Para a secretária de Saúde de Saúde do Trabalhador da CUT, Madalena Margarida da Silva, a motivação do encontro parte da ideia de que a atuação da secretaria precisa ser ampla. “Não dá para discutir apenas a política de saúde do trabalhador sem discutir a questão de seguridade social. Esse debate vai além, ele chega na Previdência, na educação, moradia e em outros setores que incidem no bem estar da classe trabalhadora”, afirmou.

Antes da mesa inaugural, as secretárias Maria de Fátima Veloso [adjunta de diretora de saúde e condições de trabalho Geral] saudaram os participantes.

A FETEC-CUT/SP foi representada na reunião pela diretora de saúde e condições de trabalho Rosângela Lorenzetti.

Além das dirigentes Cutistas, participaram do debate o secretário de Saúde do Município de São Paulo, Alexandre Padilha; Leandro Horie, economista do Dieese; e Armando De Negri, Médico Epidemiologista e representante do Fórum Social Mundial de Saúde.

Padilha criticou a atuação do governo ilegítimo de Michel Temer também na área da Saúde. “Esse golpe foi feito para destruir o Estado que nós refundamos com a Constituição de 1988. O SUS e o conjunto da seguridade social são o prato mais suculento desse golpe. O primeiro ataque ao SUS é político, pela plataforma que o SUS representa para a diversidade e a participação pública em sua construção. Nós não temos dimensão do que o SUS significa para a economia das famílias brasileiras”, disse o secretário, que foi ministro da Saúde na gestão da presidenta Dilma Rousseff.

Previdência

A discussão sobre a Previdência perpassou por toda a reunião do coletivo e foi aprofundada por Armando De Negri, que explicou o modelo brasileiro. “O financiamento da Previdência é tripartite. Parte da arrecadação vem do trabalhador e do empregador, a última parte da arrecadação vem do Estado, que tem uma participação fundamental, porque é quem equilibra a conta.”

Para o representante do Fórum Social Mundial de Saúde, uma reforma da Previdência não é necessária. “Pelo contrário, em um momento de crise, deveríamos fortalecer a seguridade social, não permitir que ela seja fragilizada como estão planejando.”

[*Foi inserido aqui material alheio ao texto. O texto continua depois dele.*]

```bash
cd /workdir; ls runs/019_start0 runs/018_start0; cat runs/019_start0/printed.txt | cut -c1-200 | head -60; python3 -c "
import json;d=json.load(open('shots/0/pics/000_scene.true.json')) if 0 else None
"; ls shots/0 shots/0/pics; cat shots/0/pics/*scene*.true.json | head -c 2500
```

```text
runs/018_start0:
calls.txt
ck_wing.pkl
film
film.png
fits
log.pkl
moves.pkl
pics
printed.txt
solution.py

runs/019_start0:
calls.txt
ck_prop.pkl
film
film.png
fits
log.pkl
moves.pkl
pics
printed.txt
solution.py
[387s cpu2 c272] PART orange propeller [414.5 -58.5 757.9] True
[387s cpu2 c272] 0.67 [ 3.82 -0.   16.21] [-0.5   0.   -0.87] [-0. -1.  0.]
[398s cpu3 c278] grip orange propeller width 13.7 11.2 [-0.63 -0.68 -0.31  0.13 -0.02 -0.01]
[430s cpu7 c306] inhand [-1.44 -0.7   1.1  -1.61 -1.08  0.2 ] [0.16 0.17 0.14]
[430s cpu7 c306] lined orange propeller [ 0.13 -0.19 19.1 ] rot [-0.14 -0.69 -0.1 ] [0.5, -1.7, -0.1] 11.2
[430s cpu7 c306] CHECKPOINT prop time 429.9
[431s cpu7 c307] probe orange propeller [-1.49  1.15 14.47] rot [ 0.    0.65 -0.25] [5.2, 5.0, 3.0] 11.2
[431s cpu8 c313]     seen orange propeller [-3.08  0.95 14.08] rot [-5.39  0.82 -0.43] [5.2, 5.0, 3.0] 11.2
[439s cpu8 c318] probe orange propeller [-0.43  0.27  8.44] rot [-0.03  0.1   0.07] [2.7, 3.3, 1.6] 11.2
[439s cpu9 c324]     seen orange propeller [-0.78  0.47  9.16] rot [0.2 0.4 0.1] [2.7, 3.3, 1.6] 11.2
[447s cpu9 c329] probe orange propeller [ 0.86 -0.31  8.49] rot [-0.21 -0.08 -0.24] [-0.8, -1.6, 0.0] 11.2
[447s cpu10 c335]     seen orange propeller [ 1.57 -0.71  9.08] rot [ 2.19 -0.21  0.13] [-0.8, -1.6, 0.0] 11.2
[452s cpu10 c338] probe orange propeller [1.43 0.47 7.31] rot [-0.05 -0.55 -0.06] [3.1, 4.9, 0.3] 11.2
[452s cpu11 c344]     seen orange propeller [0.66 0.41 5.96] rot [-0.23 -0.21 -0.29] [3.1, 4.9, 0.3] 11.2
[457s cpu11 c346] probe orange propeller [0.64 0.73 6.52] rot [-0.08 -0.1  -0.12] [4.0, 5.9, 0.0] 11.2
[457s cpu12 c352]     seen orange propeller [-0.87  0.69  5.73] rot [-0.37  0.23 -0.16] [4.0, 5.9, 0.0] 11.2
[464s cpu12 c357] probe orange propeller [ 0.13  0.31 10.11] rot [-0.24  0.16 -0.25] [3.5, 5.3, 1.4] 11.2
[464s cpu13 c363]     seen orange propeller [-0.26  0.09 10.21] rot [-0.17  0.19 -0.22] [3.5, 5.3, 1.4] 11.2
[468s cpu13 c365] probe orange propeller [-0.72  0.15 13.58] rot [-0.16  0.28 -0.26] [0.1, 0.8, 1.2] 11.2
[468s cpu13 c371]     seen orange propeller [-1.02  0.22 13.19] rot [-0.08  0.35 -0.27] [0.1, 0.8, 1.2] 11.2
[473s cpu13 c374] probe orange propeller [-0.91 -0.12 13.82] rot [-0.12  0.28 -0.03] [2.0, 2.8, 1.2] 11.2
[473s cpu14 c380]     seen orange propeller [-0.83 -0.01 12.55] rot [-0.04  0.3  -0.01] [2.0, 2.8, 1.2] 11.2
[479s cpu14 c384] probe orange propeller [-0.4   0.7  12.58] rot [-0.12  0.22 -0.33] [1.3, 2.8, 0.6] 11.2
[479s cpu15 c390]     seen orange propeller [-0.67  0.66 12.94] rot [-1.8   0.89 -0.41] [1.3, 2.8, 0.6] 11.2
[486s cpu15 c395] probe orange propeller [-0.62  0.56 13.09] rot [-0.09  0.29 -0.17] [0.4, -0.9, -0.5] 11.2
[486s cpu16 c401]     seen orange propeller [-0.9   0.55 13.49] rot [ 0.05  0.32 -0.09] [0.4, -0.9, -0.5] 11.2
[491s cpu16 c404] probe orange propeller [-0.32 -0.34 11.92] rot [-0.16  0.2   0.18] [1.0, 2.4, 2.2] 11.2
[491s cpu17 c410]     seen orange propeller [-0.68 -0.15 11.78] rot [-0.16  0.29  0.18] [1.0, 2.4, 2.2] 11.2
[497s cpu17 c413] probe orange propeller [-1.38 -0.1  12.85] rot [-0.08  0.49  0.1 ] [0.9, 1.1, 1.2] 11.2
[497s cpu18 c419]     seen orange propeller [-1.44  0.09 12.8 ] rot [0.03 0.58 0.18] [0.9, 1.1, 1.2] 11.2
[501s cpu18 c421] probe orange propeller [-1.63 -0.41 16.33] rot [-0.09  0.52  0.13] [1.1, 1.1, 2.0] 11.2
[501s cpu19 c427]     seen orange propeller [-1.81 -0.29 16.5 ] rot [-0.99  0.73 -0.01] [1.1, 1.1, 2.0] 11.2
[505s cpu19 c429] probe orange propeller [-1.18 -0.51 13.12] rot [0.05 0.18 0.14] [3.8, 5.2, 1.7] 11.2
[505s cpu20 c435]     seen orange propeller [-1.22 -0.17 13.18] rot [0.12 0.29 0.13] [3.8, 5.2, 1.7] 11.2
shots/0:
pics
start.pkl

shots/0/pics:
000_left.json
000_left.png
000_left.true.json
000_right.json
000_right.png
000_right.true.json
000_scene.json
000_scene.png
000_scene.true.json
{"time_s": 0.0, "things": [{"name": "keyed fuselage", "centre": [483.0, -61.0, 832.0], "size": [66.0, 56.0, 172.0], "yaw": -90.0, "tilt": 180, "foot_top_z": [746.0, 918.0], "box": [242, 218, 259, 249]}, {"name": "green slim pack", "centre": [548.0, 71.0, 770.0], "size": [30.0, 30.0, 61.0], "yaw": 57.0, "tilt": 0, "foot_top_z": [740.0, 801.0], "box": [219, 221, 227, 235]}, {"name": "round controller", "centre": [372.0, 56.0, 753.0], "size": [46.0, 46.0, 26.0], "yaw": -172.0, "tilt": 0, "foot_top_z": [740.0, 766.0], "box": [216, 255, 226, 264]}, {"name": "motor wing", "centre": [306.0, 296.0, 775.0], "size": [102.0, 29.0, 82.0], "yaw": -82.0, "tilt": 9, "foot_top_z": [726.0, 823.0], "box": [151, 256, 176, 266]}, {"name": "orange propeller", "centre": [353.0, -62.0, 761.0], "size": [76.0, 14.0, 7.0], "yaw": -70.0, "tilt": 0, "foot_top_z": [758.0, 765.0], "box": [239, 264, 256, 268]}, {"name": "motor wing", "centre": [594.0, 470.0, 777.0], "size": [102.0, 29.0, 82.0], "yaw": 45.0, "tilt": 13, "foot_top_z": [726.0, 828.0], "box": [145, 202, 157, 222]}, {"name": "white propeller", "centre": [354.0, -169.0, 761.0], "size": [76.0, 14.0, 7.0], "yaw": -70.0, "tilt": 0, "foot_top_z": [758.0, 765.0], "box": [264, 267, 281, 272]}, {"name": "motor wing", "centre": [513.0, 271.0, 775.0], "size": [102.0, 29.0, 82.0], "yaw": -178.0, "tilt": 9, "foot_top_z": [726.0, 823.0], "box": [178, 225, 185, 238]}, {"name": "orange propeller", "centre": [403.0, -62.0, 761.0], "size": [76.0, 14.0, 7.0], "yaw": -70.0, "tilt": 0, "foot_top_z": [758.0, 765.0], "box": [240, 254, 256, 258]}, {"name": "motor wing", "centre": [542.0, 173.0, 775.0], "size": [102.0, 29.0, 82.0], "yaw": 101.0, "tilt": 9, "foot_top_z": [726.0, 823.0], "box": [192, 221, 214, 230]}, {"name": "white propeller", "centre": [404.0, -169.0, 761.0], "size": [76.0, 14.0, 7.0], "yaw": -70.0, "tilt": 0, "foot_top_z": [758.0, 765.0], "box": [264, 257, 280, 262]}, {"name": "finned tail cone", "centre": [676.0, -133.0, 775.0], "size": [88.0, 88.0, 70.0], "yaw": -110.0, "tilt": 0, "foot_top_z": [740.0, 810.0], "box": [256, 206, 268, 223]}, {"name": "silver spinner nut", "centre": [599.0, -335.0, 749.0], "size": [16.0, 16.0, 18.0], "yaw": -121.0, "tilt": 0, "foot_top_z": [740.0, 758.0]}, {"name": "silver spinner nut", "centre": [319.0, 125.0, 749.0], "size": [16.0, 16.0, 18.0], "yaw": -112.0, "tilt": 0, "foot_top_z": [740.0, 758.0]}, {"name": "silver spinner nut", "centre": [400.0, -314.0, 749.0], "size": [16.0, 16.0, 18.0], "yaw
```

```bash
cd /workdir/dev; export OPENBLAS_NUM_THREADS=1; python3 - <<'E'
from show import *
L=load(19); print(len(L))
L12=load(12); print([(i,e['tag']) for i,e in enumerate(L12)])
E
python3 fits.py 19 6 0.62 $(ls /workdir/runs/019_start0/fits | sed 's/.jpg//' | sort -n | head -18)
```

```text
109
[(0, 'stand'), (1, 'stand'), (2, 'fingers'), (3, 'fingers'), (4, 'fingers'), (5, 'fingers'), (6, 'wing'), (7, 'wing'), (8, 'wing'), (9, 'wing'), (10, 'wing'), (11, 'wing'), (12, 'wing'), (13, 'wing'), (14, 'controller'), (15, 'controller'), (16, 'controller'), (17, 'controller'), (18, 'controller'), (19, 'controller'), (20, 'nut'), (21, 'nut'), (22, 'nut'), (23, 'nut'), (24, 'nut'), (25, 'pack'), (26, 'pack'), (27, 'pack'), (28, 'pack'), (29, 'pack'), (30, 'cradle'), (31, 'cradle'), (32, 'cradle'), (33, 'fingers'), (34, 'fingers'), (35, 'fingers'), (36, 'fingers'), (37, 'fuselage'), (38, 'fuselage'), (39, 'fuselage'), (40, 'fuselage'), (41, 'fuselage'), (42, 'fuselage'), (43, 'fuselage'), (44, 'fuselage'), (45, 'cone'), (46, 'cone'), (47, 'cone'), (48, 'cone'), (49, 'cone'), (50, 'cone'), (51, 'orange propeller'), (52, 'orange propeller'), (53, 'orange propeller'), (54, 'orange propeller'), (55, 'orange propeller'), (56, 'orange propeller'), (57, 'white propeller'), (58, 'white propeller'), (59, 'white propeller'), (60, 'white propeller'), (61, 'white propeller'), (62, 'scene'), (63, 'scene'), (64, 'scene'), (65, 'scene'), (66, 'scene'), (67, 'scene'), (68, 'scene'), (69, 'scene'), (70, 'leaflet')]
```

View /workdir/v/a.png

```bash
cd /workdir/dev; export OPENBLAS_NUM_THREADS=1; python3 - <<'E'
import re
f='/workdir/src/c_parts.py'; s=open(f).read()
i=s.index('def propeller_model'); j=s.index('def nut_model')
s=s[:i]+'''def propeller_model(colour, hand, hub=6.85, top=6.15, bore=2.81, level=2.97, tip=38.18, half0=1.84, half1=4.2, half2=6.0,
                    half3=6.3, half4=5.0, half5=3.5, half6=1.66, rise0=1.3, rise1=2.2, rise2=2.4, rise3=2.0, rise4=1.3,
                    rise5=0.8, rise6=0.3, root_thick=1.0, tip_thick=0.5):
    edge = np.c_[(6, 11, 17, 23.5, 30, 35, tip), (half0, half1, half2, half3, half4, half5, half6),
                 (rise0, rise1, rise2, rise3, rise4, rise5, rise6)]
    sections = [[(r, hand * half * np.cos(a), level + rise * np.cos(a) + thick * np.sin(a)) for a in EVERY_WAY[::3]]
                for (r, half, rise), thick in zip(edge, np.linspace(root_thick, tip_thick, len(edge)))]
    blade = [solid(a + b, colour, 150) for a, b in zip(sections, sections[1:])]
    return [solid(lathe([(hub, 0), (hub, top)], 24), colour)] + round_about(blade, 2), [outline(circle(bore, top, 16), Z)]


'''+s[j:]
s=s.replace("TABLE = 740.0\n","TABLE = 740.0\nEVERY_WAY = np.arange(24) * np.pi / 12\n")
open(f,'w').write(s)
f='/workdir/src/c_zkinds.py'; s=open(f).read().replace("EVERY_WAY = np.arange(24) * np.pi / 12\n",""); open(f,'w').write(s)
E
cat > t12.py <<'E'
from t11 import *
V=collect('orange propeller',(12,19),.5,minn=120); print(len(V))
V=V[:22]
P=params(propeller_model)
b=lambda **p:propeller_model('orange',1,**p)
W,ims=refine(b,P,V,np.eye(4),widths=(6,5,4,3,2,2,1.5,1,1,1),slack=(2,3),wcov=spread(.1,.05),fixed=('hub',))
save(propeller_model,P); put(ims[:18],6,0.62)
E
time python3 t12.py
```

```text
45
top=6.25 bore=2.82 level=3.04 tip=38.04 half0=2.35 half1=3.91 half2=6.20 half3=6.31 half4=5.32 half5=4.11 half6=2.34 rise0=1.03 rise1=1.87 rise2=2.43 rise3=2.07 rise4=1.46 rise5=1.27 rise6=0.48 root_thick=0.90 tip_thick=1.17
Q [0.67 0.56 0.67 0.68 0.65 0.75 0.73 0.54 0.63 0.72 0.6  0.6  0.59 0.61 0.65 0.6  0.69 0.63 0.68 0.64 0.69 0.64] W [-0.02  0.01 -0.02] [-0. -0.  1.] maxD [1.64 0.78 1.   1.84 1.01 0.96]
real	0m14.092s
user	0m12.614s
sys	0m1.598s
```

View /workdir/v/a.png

Leandro Horie, do Dieese, também criticou a proposta de alteração nas regras para aposentadoria. “A Previdência é um campo enorme para a entrada da iniciativa privada e o que eles querem é forçar essa entrada. É preciso saber que a previdência é superavitária e a Previdência brasileira não é um sistema de entrada e saída como se fosse caixa de banco. Hoje, nós transferimos recurso da seguridade para o orçamento fiscal, então não precisamos da reforma, basta cumprir a Constituição, porque o orçamento é superavitário”, finalizou o economista.